In headless / single-tenant deployments (ours runs OpenClaw inside an ECS Fargate container, with the agent and the CLI on the same host), operator-scope upgrades require an interactive approval flow that doesn't apply to the deployment model. Each time OpenClaw tightens default scopes — most recently 2026.5.7's hardening that requires operator.write for cron mutations — every paired device in our fleet generates a scope-upgrade approval request and gets blocked until a human approves it via the operator UI.

In our case, the requests come from devices we already trust (our own ECS containers running our own agents), but there's no way to express that trust statically in openclaw.json. Token-auth bypasses the device-identity gate for read commands via roleCanSkipDeviceIdentity("operator", true) = true, but mutating commands re-enter the device-identity check at a stricter scope, which the token-auth bypass doesn't cover.

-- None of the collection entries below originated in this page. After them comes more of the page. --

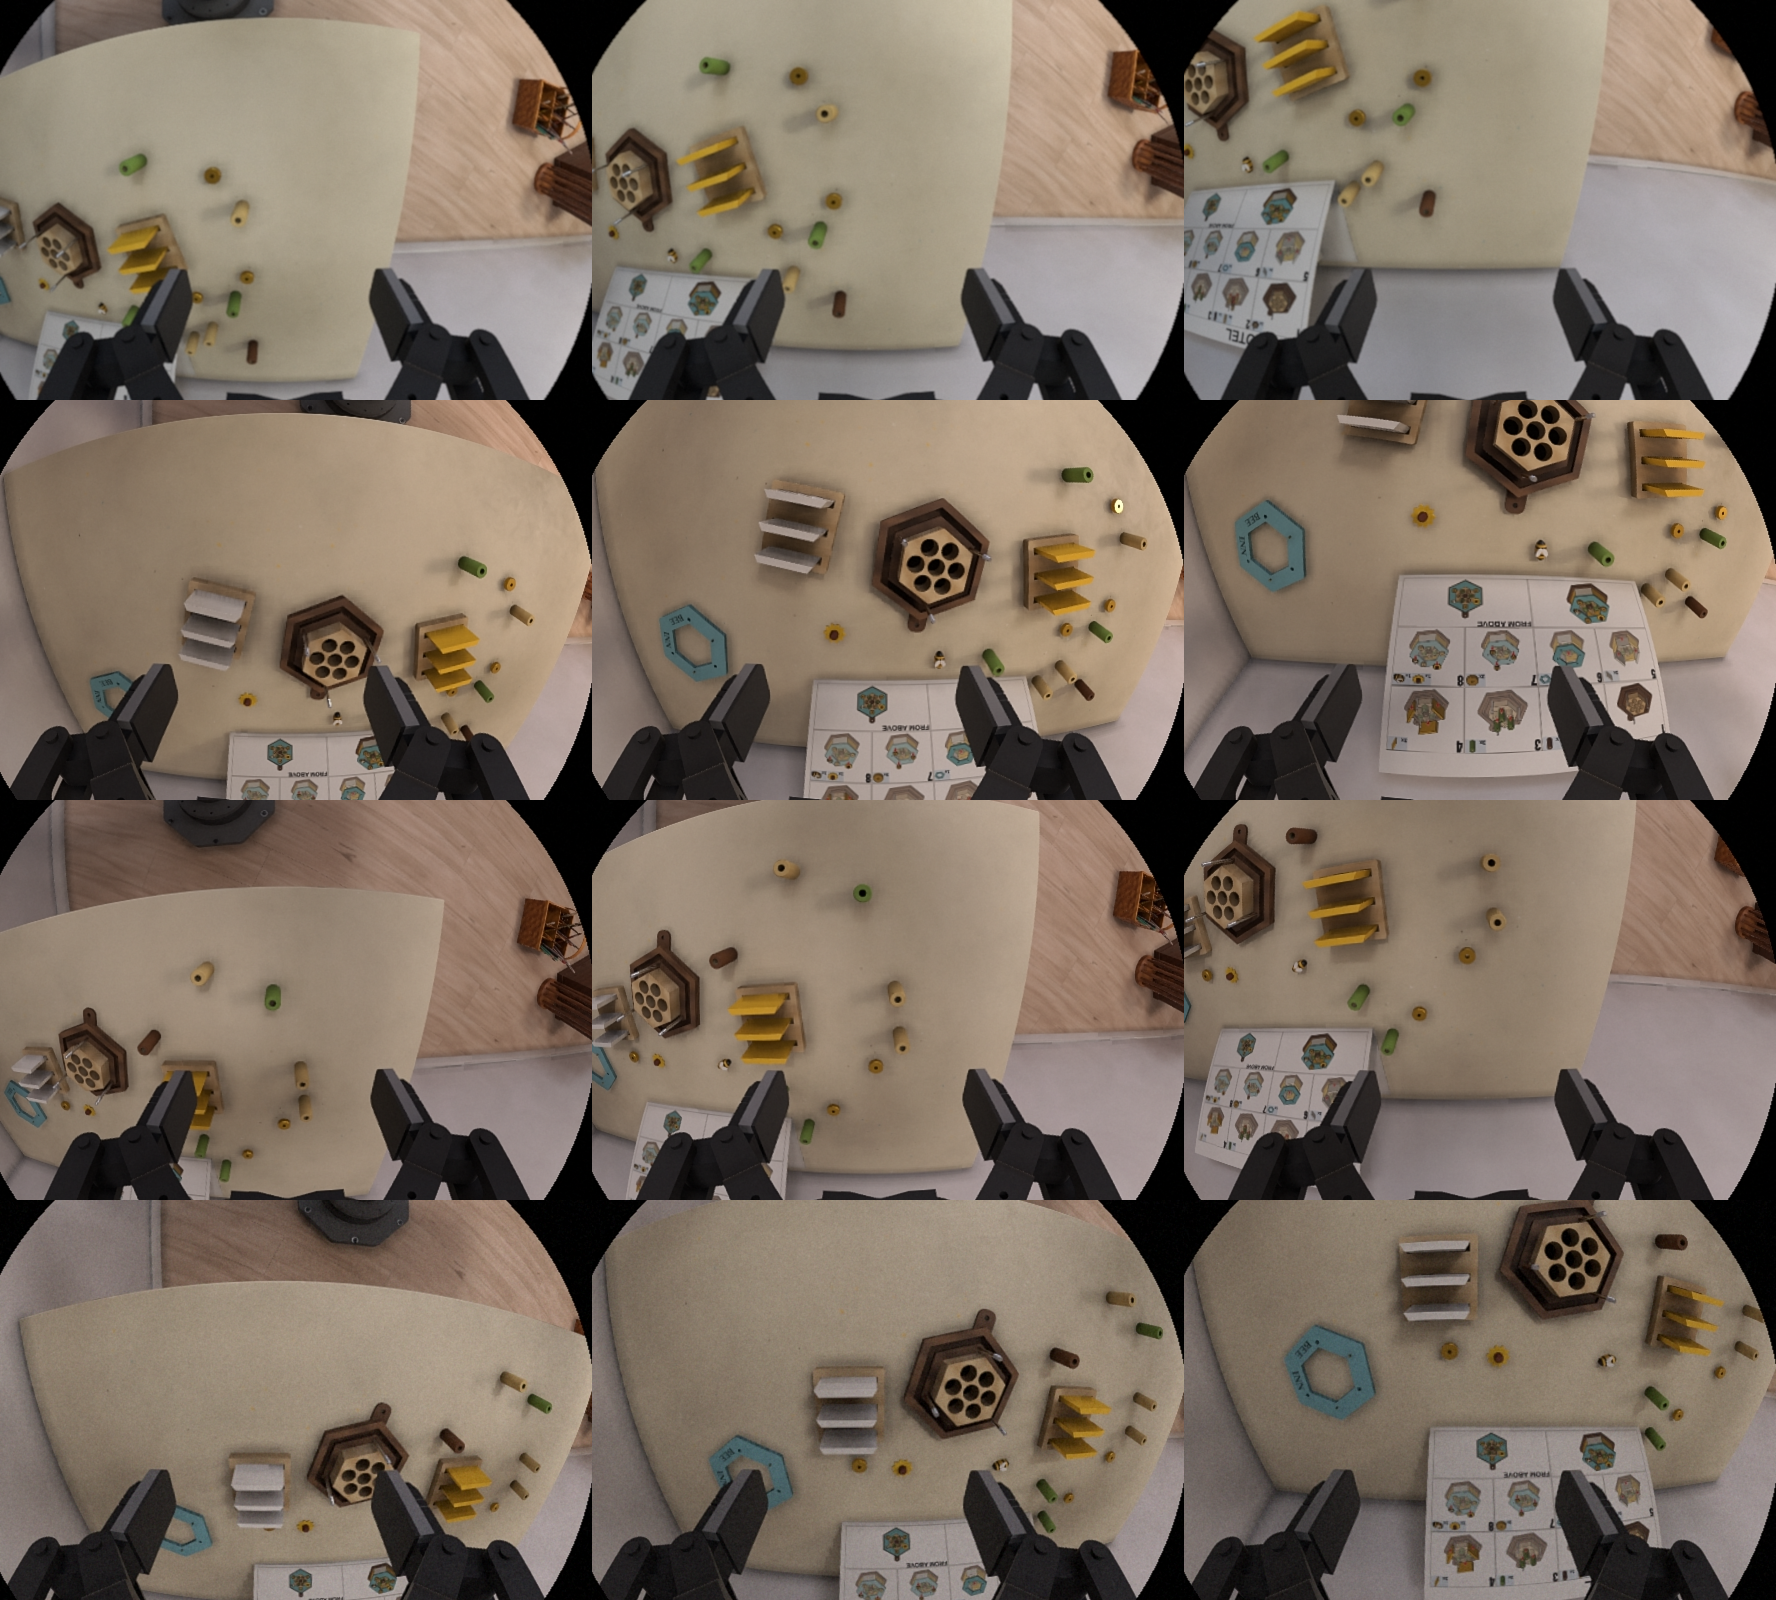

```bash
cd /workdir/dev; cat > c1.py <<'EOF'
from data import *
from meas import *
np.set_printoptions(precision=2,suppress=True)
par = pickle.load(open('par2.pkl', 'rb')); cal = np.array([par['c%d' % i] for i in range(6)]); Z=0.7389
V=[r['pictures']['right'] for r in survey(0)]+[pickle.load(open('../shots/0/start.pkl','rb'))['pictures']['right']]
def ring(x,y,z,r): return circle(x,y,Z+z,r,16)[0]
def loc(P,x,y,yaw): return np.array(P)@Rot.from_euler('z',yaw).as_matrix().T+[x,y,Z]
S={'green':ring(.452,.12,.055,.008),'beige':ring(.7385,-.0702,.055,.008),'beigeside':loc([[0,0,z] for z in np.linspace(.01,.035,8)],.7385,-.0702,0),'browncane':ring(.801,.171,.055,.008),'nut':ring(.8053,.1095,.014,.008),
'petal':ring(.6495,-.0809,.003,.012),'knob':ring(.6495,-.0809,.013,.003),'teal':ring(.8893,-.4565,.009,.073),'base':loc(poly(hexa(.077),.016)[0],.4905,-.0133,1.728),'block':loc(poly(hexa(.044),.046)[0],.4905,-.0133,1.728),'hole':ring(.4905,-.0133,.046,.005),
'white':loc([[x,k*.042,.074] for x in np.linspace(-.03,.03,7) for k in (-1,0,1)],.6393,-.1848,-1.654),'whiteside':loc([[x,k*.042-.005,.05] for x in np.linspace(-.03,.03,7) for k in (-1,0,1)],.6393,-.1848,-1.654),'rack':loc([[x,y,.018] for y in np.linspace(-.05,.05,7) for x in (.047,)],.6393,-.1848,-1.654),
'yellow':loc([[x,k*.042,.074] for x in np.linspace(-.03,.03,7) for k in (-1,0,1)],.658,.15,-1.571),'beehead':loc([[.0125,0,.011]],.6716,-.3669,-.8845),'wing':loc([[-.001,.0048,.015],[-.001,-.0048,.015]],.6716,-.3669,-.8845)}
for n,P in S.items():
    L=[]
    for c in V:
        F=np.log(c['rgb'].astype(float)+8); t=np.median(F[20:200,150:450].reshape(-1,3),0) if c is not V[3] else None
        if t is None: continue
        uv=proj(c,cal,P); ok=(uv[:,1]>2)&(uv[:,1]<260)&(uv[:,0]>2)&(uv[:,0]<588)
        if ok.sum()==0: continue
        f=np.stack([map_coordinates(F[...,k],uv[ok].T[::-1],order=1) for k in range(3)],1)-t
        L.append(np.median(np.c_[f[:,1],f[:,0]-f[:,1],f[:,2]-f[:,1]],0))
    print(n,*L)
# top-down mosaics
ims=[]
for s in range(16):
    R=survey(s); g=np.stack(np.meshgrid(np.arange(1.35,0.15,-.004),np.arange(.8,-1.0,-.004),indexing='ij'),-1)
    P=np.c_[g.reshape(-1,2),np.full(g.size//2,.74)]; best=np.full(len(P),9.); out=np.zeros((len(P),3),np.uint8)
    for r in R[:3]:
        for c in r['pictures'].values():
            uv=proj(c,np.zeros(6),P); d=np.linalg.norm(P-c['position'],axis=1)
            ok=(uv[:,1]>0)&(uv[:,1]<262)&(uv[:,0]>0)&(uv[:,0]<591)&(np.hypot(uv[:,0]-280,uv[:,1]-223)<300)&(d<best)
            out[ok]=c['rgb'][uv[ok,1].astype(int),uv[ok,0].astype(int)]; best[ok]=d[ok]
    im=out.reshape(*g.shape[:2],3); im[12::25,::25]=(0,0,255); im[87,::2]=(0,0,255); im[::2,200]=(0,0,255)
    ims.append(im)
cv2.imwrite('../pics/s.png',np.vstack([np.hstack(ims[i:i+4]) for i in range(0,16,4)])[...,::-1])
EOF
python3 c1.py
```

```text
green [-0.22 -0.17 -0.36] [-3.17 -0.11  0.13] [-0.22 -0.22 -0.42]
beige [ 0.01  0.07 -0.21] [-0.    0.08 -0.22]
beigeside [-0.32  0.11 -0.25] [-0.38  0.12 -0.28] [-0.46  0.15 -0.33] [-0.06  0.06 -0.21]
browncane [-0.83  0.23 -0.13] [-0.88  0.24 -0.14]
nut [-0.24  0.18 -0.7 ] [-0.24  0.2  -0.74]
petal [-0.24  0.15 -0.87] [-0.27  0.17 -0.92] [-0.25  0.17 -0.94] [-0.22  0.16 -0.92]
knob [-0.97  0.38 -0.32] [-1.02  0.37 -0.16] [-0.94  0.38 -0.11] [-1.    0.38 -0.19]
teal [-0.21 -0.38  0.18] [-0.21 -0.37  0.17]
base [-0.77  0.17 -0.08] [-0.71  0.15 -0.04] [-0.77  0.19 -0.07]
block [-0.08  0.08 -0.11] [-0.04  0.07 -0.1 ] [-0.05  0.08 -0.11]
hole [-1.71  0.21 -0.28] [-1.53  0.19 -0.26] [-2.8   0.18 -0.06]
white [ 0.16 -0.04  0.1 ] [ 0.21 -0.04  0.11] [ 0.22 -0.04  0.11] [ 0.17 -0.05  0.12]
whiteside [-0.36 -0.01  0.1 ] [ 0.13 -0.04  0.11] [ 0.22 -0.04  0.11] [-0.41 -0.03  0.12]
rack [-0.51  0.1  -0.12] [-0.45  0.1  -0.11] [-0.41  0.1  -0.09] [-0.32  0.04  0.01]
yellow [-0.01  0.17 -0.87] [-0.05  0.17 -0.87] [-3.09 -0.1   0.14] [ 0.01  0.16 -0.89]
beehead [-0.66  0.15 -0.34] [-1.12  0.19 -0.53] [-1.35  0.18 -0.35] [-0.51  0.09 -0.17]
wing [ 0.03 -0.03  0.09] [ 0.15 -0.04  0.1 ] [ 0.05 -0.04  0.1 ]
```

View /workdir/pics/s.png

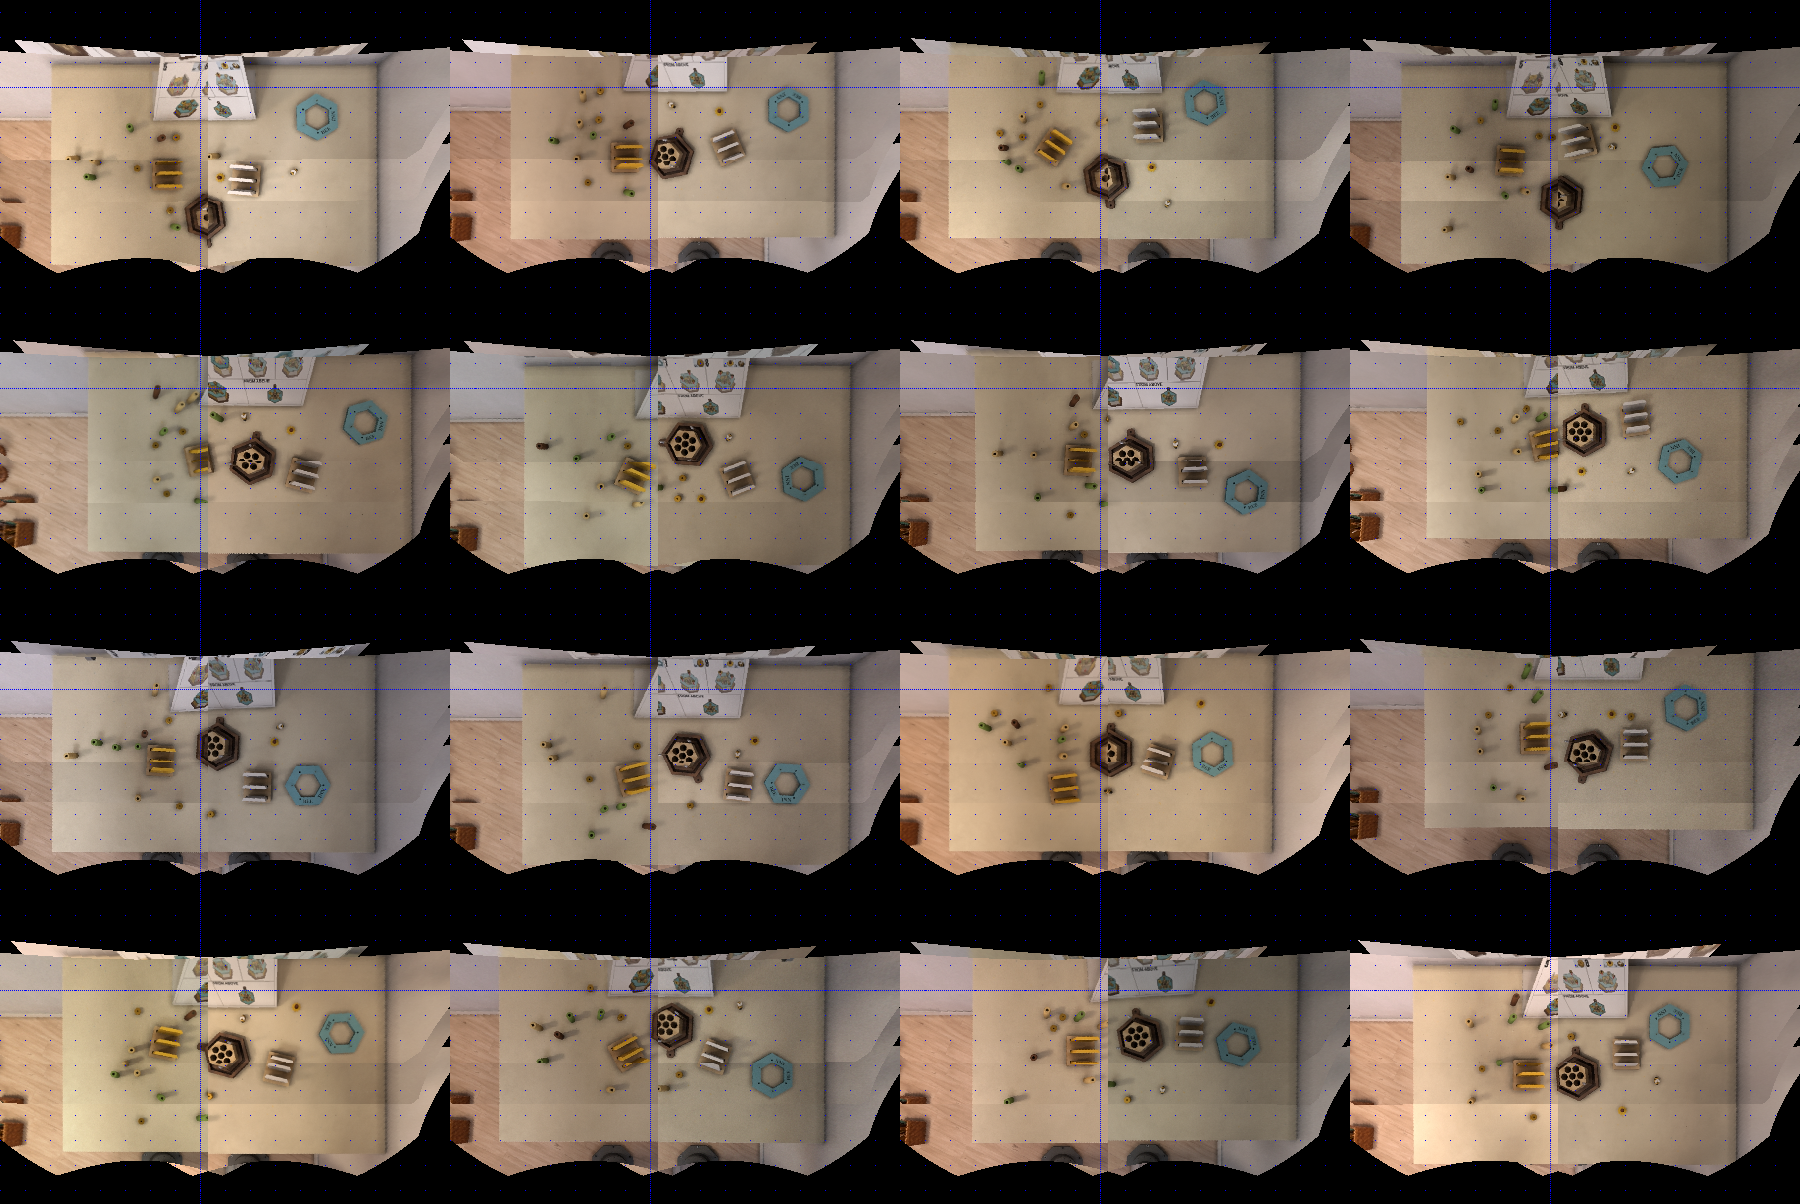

Today's workaround on our end was an operator UI approval after each hardening bump. That doesn't scale — every new scope OpenClaw adds in the future will recreate the same wall.

Proposed config

Add a tokenScopes field to GatewayAuthConfig (src/config/types.gateway.ts):

auth: {
  mode: "token",
  token: "...",
  // NEW: when a request is authenticated via the shared token (token mode), resolve
  // the session's effective scopes to this set instead of the default operator.read.
  tokenScopes?: OperatorScope[];
}

Example usage in openclaw.json:

{
  "gateway": {
    "mode": "local",
    "bind": "loopback",
    "auth": {
      "mode": "token",
      "token": "<per-boot random secret>",
      "tokenScopes": ["operator.admin", "operator.pairing", "operator.read", "operator.write"]
    }
  }
}

Semantics

  • When auth.mode === "token" and tokenScopes is present, a successful token-auth handshake resolves to a session with exactly those scopes (not operator's default scope set).
  • When tokenScopes is absent or empty, behavior is unchanged from today (defaults apply).
  • The scopes a config can grant should be bounded — e.g., operator.admin should be permissible only for bind: "loopback" (or behind an explicit allowAdminTokenScopes: true flag) so a public-facing deployment can't accidentally grant admin to anyone with the shared token.

Why this matters

Two real use cases:

  1. Headless deployments like ours (ECS Fargate, agent + CLI in the same container, no human operator in the loop). Every scope hardening bump silently breaks cron skills until a human approves.
  2. Bootstrap / fresh install. New devices today land on operator.read only and need scope upgrades for any non-trivial work. A config-level declaration of "this deployment is trusted to grant itself these scopes" short-circuits the bootstrap dance.

Why not workarounds

  • Pre-write identity/device-auth.json at boot. Requires the gateway to have already booted to generate device.json with a deviceId — multi-stage bootstrap with race conditions, hard to make reliable.
  • Run openclaw devices approve from inside the container. Requires admin-scoped device pairing, which is circular (that's what we're trying to avoid needing in the first place).
  • Trust the existing roleCanSkipDeviceIdentity bypass. It only applies to operator role with sharedAuthOk, which is sufficient for read commands but not for cron mutations or admin-scope operations. Adding more bypass cases there fragments the logic; a clean config field is more maintainable.

Environment

  • OpenClaw version: 2026.5.7 (the hardening that surfaced this for us)
  • Our fleet: 14 agents on ECS Fargate, each a separate container with its own gateway + agent process. All loopback CLI.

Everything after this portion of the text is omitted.